Pratique

- Contester un licenciement

- Négocier une transaction avec son employeur

- Récupérer des points sur son permis

- Saisir la Commission d'indemnisation des victimes d'infraction

- L'aide juridictionnelle : comment ça marche ?

- La preuve en matière commerciale

- Rédiger un contrat commercial

- Saisir le juge aux affaires familiales

 

 

- Contester un licenciement

En premier lieu, vérifier que l'emploi relève bien d'un contrat de travail susceptible de relever de la compétence du Conseil de prud'hommes.

Il est important de garder à l'esprit que le motif du licenciement qui doit reposer sur une cause réelle et sérieuse doit être énoncé dans la lettre de licenciement. On dit que la lettre de licenciement "fixe les termes du litige".

Un licenciement verbal ou sans énonciation de motifs objectivement vérifiables dans la lettre de licenciement est nécessairement dépourvu de cause réelle et sérieuse.
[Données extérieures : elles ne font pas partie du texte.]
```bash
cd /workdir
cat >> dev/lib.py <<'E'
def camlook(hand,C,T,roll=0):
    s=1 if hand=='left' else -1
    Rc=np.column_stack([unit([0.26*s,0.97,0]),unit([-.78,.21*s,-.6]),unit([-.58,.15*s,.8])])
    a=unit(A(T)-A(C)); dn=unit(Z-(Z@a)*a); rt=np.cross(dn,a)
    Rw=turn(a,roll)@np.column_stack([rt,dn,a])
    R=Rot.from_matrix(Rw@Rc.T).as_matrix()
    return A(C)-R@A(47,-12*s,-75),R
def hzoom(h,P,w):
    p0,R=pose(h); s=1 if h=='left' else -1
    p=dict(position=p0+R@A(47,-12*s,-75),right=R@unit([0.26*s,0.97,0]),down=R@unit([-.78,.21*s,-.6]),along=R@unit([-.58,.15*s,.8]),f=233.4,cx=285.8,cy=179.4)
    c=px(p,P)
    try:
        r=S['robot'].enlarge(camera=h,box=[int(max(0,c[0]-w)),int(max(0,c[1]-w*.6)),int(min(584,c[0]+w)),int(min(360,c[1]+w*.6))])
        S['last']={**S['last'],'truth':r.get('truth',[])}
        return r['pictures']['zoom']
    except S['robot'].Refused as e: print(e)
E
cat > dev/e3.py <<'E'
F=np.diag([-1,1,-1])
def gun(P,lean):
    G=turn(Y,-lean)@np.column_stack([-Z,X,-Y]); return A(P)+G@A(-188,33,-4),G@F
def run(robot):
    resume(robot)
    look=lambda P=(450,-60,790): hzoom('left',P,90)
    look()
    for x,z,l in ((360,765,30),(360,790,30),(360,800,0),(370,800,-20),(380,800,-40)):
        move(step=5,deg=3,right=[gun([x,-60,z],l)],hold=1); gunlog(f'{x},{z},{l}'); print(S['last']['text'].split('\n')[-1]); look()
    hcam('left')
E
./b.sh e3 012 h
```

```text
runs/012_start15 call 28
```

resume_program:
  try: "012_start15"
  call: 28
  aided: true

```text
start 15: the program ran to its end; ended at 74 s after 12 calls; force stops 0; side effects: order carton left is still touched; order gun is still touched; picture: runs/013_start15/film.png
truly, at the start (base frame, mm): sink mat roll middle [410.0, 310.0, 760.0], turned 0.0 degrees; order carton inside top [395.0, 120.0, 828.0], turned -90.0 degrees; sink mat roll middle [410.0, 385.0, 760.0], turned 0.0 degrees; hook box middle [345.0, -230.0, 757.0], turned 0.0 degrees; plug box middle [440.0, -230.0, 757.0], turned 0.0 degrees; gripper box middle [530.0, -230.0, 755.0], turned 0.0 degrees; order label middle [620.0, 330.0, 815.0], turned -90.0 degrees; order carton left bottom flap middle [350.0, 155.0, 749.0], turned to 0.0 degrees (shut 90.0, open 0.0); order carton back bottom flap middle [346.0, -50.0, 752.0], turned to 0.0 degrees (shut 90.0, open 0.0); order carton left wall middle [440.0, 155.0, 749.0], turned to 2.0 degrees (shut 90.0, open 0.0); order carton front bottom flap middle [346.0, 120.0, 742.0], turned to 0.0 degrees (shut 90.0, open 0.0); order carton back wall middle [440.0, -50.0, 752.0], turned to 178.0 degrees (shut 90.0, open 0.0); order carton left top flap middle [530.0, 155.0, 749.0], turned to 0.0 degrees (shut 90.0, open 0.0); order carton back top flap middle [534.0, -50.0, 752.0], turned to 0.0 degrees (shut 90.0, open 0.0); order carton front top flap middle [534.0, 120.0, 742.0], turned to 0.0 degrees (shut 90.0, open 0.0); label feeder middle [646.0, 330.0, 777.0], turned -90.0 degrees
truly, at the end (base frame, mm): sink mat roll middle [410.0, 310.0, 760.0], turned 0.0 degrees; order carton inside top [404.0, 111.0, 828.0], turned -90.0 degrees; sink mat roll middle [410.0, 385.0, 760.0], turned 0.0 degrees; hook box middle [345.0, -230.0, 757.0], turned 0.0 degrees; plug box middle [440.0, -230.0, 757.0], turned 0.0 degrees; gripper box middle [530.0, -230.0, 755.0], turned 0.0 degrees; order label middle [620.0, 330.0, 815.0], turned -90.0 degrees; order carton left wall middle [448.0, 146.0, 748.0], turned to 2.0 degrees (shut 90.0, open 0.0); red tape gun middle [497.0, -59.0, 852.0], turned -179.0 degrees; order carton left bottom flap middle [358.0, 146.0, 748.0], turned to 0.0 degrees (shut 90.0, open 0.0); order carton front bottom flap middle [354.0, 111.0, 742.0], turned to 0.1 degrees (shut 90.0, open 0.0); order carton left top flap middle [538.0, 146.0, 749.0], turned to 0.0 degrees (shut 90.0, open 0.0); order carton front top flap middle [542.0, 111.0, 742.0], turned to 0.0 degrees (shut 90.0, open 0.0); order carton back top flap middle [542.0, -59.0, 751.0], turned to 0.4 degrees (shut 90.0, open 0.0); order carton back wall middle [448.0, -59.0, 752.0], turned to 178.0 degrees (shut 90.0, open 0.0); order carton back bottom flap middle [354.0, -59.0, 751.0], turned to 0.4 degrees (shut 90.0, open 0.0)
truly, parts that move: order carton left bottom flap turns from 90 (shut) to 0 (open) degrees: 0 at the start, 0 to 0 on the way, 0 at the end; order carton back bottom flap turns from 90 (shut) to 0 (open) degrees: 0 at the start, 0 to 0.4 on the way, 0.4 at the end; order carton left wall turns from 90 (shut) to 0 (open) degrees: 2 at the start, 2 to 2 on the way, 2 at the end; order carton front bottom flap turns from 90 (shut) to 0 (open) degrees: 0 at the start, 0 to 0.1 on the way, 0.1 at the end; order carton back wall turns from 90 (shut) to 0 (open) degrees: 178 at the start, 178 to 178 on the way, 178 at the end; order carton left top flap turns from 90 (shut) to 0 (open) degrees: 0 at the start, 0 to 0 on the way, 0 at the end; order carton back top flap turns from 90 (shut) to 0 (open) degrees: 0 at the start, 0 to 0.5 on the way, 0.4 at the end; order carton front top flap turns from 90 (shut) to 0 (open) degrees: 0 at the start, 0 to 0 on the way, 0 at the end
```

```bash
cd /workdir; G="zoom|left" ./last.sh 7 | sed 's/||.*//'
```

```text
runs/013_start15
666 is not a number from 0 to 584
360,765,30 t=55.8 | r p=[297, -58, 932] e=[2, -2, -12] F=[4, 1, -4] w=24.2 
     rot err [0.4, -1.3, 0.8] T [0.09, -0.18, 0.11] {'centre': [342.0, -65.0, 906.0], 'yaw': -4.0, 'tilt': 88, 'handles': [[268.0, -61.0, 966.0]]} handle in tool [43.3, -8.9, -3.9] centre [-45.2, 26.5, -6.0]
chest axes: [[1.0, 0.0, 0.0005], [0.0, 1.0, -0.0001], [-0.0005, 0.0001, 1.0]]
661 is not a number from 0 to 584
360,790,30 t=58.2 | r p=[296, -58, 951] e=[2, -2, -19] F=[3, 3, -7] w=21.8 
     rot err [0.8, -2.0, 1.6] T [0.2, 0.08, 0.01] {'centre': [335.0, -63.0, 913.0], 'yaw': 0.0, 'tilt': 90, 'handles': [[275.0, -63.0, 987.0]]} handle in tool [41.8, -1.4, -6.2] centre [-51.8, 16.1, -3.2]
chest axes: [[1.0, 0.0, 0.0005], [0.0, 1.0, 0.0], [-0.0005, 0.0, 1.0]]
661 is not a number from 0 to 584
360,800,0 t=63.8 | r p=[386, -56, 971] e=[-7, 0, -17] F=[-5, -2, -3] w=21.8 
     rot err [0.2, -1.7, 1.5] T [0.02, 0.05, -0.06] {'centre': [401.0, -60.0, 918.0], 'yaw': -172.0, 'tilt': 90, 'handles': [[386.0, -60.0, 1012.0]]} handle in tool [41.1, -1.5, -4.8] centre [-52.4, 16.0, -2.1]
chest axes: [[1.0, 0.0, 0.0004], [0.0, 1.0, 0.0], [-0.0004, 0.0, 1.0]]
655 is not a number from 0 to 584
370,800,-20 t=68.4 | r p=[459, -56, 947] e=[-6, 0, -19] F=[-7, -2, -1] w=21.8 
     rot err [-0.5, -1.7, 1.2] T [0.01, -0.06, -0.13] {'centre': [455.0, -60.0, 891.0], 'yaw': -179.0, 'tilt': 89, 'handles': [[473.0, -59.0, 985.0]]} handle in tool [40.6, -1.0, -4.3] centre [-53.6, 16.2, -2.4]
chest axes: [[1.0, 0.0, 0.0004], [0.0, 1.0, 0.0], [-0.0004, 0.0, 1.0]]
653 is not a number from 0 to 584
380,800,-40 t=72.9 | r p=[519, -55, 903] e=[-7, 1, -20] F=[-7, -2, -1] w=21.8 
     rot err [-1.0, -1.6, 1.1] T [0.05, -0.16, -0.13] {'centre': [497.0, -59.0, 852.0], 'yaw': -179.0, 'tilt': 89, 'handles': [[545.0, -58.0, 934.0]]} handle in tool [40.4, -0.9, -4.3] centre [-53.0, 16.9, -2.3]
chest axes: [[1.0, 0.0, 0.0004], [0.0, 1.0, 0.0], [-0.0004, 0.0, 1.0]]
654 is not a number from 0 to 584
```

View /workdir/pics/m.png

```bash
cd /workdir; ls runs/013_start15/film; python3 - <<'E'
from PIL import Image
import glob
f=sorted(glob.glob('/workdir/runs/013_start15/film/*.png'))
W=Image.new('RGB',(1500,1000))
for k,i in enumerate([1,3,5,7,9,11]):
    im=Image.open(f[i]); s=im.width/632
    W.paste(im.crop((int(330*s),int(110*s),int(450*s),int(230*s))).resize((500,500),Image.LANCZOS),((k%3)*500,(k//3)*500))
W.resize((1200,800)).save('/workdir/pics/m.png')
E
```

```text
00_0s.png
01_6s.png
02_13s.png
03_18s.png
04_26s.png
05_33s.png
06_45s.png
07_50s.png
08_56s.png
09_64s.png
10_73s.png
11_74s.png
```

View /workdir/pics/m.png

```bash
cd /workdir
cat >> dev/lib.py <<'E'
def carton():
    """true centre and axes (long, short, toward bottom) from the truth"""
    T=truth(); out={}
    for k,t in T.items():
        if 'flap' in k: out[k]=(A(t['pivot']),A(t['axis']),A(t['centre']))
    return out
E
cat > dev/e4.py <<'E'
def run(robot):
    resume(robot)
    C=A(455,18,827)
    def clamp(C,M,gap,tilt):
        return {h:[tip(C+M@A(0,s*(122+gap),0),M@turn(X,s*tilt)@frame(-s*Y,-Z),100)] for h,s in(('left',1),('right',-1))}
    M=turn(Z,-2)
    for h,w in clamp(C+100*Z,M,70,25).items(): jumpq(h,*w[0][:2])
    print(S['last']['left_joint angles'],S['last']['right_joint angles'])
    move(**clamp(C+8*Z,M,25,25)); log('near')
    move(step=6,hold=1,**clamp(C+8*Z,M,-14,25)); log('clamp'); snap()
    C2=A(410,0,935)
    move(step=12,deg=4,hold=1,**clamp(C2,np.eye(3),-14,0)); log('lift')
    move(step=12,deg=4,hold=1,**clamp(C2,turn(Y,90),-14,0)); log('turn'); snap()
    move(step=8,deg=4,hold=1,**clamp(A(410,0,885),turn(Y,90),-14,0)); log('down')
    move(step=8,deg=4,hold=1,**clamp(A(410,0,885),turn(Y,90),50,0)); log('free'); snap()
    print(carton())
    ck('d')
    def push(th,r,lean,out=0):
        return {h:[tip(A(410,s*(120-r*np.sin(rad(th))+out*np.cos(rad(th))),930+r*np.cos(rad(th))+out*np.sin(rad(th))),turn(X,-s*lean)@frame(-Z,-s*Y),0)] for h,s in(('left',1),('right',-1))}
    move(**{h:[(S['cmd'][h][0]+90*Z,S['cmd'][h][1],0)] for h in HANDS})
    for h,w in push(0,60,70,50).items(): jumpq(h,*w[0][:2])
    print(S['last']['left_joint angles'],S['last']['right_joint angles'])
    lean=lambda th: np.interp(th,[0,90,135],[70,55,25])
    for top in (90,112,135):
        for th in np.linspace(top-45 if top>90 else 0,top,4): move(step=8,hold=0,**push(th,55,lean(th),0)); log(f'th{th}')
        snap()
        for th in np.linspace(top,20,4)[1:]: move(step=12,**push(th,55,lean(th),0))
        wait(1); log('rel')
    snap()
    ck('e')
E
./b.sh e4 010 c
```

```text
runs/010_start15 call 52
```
Ensuite, selon la nature du licenciement (faute lourde, grave, motif réel et sérieux ou économique), il faut chiffrer ses demandes indemnitatires correspondant selon les cas aux congés payés, préavis et indemnité de licenciement.

Si le licenciement est abusif, les dommages et intérêts sont fonction du préjudice subi.

En cas d'ancienneté supérieur à 2 ans et sous condition d'un effectif de plus de 10 salariés, les dommages-intérêts sont au minimum équivalents à 6 mois de salaire brut.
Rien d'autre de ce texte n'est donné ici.